I have noticed that DBL/diffadd in Edward/Montgomery form almost double fast than Weierstrass form(EFD), and curve25519 is empressive high-performance.The transformation between these forms can be covered by two ModInvs at most(even two ModMults). So the scalar multiplication in specific elliptic curves like p256 or Secp256k1 could transfer to scalar_mult in Edward/Montgomery form.

1. Could these tranformation&AdditionChain&diffAdd be faster than the ordinary MADD&w-NAF&preCom methods?

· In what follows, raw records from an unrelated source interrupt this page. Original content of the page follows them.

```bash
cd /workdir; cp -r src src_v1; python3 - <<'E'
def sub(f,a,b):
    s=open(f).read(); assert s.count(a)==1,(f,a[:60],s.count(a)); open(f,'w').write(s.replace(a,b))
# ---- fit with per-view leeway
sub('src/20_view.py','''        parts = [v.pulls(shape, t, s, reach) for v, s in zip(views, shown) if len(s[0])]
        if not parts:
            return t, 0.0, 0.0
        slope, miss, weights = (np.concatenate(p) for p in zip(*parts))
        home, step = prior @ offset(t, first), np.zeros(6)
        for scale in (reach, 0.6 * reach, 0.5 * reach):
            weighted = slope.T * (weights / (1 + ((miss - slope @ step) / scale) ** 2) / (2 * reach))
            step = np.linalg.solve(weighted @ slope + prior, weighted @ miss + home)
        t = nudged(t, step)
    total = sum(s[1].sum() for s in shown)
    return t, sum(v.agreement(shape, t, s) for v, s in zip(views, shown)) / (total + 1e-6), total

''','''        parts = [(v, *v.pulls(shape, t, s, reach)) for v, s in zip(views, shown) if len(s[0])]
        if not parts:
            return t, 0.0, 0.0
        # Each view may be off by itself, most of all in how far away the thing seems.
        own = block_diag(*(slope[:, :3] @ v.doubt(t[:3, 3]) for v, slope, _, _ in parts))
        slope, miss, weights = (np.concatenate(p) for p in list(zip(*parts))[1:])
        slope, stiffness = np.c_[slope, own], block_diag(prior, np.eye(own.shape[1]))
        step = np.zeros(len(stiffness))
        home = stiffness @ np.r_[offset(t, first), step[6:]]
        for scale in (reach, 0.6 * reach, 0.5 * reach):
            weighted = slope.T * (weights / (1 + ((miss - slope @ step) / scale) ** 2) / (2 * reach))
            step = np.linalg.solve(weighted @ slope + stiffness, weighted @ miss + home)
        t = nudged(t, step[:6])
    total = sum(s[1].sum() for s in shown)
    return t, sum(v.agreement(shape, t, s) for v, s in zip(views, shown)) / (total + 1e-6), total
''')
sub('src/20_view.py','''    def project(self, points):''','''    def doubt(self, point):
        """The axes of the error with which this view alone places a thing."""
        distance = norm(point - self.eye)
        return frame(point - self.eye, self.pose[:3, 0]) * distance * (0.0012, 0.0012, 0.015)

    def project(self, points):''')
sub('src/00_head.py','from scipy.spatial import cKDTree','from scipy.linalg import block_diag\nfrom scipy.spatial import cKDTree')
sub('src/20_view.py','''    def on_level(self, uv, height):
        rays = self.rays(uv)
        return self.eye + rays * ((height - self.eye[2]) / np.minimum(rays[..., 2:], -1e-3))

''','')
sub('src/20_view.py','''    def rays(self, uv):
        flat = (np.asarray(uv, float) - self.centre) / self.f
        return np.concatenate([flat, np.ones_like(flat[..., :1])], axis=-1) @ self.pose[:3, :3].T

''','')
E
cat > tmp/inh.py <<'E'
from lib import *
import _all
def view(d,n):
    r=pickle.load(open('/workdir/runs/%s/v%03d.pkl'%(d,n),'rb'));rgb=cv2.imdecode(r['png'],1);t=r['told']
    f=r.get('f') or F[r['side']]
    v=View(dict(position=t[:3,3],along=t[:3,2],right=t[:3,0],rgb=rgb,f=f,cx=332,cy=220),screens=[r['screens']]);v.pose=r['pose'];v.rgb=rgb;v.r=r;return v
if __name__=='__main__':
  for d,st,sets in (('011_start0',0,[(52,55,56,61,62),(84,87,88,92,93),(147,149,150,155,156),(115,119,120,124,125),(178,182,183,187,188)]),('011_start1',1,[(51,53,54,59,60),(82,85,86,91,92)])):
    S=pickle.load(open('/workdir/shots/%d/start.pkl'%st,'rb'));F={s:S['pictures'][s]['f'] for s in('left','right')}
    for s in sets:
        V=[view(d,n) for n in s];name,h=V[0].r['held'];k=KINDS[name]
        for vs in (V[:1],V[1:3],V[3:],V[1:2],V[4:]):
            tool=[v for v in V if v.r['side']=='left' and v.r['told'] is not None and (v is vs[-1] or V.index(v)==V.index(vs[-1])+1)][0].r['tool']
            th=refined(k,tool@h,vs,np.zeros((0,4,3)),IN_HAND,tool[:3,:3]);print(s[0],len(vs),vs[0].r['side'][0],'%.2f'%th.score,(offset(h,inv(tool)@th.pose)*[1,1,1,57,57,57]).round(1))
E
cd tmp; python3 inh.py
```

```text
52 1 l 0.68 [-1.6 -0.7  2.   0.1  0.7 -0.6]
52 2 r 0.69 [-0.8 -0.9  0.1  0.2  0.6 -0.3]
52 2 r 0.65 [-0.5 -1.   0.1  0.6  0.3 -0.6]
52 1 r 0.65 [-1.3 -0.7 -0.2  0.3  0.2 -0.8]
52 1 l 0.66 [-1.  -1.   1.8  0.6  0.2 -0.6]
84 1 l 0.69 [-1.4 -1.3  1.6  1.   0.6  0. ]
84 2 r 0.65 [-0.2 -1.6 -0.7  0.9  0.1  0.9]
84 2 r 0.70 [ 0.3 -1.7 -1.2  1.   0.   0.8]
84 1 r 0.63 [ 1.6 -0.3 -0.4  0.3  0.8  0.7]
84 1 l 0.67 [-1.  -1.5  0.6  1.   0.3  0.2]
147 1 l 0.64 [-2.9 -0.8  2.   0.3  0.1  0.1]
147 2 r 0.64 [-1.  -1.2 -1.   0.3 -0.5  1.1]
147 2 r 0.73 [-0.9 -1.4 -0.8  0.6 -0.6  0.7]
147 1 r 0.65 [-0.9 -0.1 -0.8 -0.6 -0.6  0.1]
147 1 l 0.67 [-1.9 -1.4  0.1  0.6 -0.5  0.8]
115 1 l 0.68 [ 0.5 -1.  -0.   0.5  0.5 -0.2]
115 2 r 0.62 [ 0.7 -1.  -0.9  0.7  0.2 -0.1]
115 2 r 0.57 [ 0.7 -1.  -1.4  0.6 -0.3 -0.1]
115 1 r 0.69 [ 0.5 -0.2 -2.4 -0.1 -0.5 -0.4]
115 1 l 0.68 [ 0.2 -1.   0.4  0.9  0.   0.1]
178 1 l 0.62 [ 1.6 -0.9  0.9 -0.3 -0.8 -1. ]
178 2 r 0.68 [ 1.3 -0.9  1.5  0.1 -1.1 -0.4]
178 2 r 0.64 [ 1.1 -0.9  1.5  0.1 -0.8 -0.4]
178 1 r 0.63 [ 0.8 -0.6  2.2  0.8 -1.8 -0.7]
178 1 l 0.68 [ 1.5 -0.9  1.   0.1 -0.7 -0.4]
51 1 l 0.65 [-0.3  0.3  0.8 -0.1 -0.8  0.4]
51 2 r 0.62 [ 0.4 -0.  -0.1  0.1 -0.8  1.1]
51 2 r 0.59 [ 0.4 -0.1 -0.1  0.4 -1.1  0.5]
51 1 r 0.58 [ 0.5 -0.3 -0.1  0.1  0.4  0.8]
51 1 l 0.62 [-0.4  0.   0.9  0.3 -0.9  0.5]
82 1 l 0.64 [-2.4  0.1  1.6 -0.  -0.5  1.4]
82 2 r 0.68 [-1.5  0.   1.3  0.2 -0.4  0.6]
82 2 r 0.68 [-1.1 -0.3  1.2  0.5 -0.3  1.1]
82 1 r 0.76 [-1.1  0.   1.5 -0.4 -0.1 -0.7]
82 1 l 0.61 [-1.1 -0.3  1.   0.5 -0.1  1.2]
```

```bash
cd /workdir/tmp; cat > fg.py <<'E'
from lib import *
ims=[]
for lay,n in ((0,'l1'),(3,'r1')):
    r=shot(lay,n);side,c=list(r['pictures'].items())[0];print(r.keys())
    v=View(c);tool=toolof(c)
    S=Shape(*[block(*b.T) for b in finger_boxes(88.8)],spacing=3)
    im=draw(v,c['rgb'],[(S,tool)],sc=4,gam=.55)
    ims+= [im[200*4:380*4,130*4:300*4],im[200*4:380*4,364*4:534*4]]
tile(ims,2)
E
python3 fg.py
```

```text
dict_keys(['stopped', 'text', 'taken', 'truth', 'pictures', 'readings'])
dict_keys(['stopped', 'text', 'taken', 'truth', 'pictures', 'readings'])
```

2. Of course Curve25519 is designed for Montgomery form, but the wide spread Weierstrass curves also have well-designed prime number. To what extent will the curve parameters affected the performance of Montgomery/Edward scalar_mult?

Answer 1

Curves P-256 and Secp256k1 cannot be converted to Montgomery or Edwards forms because they are of prime order.

Let's take the example of Secp256k1 and try to convert it to a Montgomery curve:

A Montgomery curve $by^2=x^3+ax^2+x$ has a point of order 2. Such a point verifies $2P=\mathcal{O}$ or think of it equivalently $P=-P$ which means $(x,y)=(x,-y)$ so these points are on the $x$-axis. It is obvious then that the point $(0,0)$ on a Montgomery curve has order 2. Now given the secp256k1 curve $y^2\equiv x^3+7 \pmod p$ where $p=2^{256}-2^{32}-2^9-2^8-2^7-2^6-2^4-1$, we are looking for points on the $x$-axis which means those that satisfy $x^3 \equiv -7 \pmod p$. There is no solution to this modular cubic equation.

In general curve P-256 and Secp256k1 cannot be converted to Montgomery form because they have a prime order ($\ne 2$) and thus they cannot have a point of order $2$ (otherwise $2$ would divide a prime number beacause of Lagrange's theorem).

The same reasoning works for Edwards curve $x^2+y^2=1+dx^2y^2$ because the point $(0,-1)$ has order $2$ and the points $(\pm 1, 0)$ have order $4$.